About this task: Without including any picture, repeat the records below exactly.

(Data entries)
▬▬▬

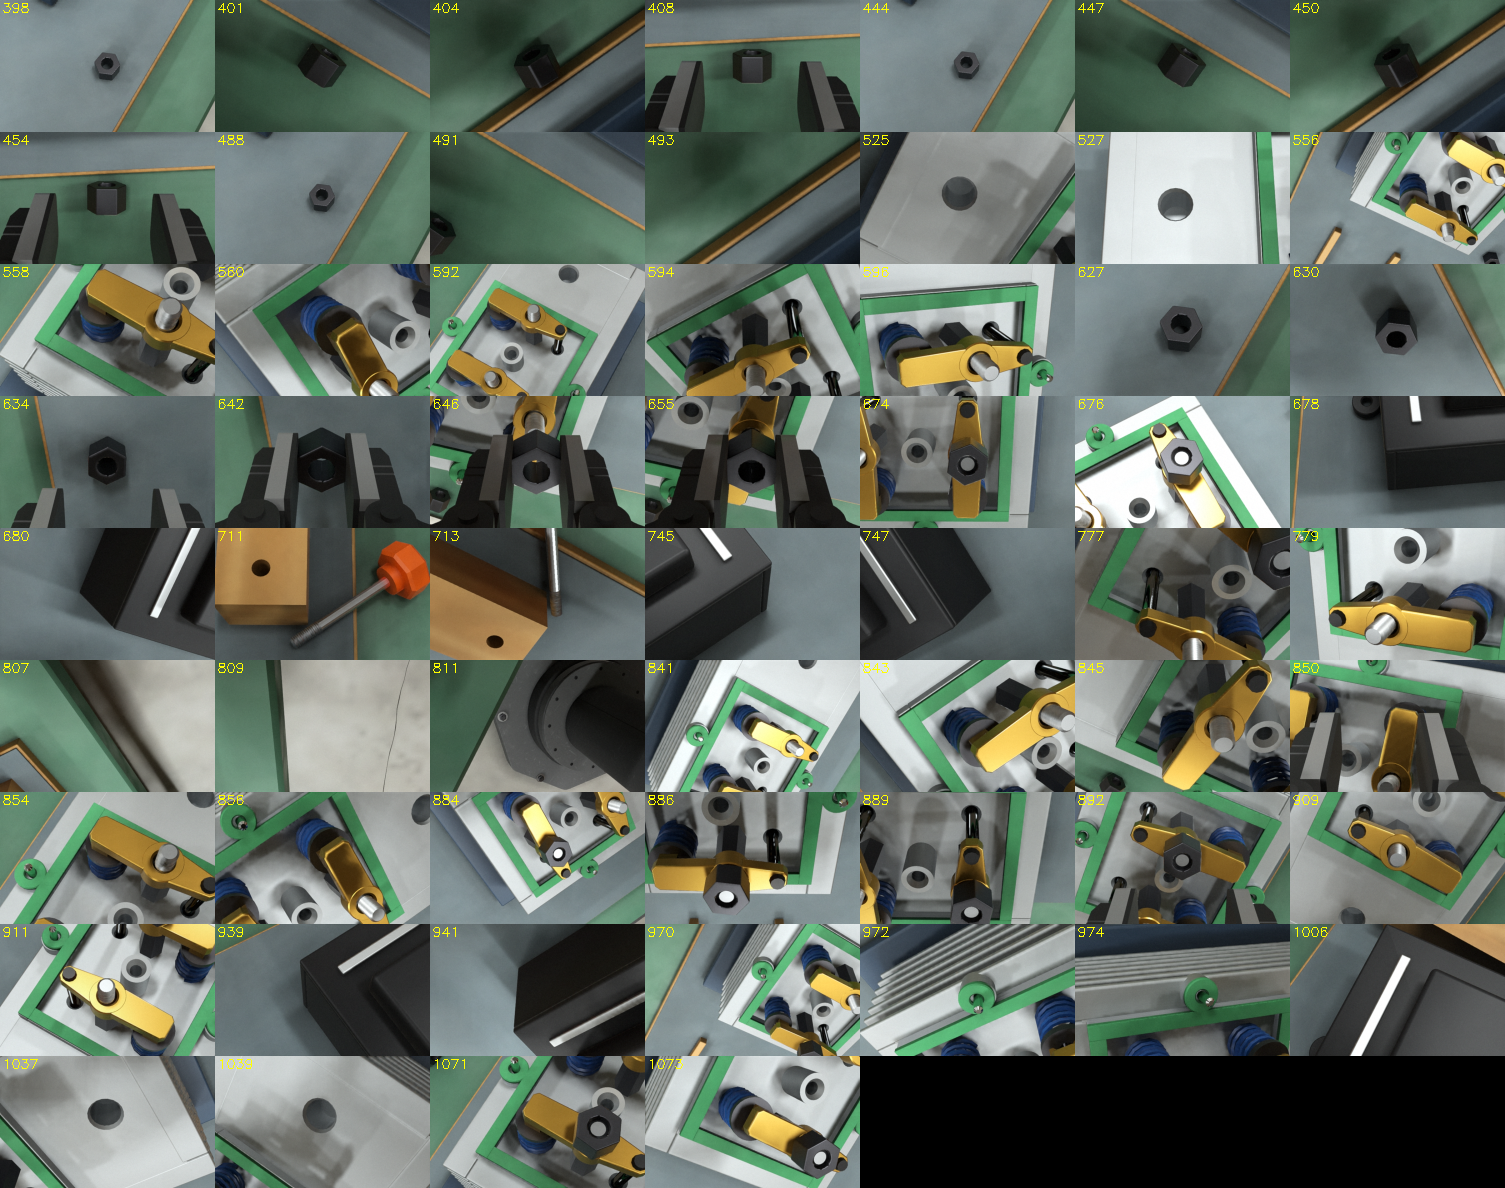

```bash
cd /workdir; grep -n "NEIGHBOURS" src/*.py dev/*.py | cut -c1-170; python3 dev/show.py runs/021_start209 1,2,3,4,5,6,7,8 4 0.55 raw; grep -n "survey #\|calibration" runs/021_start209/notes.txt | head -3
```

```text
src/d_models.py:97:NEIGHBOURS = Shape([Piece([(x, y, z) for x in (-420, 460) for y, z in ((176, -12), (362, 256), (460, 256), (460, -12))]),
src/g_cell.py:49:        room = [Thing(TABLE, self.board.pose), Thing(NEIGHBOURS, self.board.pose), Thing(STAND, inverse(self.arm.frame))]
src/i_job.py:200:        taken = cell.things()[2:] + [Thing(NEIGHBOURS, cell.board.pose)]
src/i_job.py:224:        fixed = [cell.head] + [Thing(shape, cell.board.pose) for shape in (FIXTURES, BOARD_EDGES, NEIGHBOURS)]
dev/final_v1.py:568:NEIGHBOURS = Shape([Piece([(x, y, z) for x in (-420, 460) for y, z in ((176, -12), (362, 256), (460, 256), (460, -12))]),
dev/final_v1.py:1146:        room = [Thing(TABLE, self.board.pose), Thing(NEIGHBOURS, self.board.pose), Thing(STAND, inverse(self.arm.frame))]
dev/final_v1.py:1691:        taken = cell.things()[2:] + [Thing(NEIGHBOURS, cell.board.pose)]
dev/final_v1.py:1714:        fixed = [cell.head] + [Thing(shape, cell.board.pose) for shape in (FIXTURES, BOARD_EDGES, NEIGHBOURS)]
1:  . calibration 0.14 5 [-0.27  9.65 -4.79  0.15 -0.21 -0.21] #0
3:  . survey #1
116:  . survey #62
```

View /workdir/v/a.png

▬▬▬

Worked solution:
```bash
cd /workdir; grep -n "NEIGHBOURS" src/*.py dev/*.py | cut -c1-170; python3 dev/show.py runs/021_start209 1,2,3,4,5,6,7,8 4 0.55 raw; grep -n "survey #\|calibration" runs/021_start209/notes.txt | head -3
```

```text
src/d_models.py:97:NEIGHBOURS = Shape([Piece([(x, y, z) for x in (-420, 460) for y, z in ((176, -12), (362, 256), (460, 256), (460, -12))]),
src/g_cell.py:49:        room = [Thing(TABLE, self.board.pose), Thing(NEIGHBOURS, self.board.pose), Thing(STAND, inverse(self.arm.frame))]
src/i_job.py:200:        taken = cell.things()[2:] + [Thing(NEIGHBOURS, cell.board.pose)]
src/i_job.py:224:        fixed = [cell.head] + [Thing(shape, cell.board.pose) for shape in (FIXTURES, BOARD_EDGES, NEIGHBOURS)]
dev/final_v1.py:568:NEIGHBOURS = Shape([Piece([(x, y, z) for x in (-420, 460) for y, z in ((176, -12), (362, 256), (460, 256), (460, -12))]),
dev/final_v1.py:1146:        room = [Thing(TABLE, self.board.pose), Thing(NEIGHBOURS, self.board.pose), Thing(STAND, inverse(self.arm.frame))]
dev/final_v1.py:1691:        taken = cell.things()[2:] + [Thing(NEIGHBOURS, cell.board.pose)]
dev/final_v1.py:1714:        fixed = [cell.head] + [Thing(shape, cell.board.pose) for shape in (FIXTURES, BOARD_EDGES, NEIGHBOURS)]
1:  . calibration 0.14 5 [-0.27  9.65 -4.79  0.15 -0.21 -0.21] #0
3:  . survey #1
116:  . survey #62
```

View /workdir/v/a.png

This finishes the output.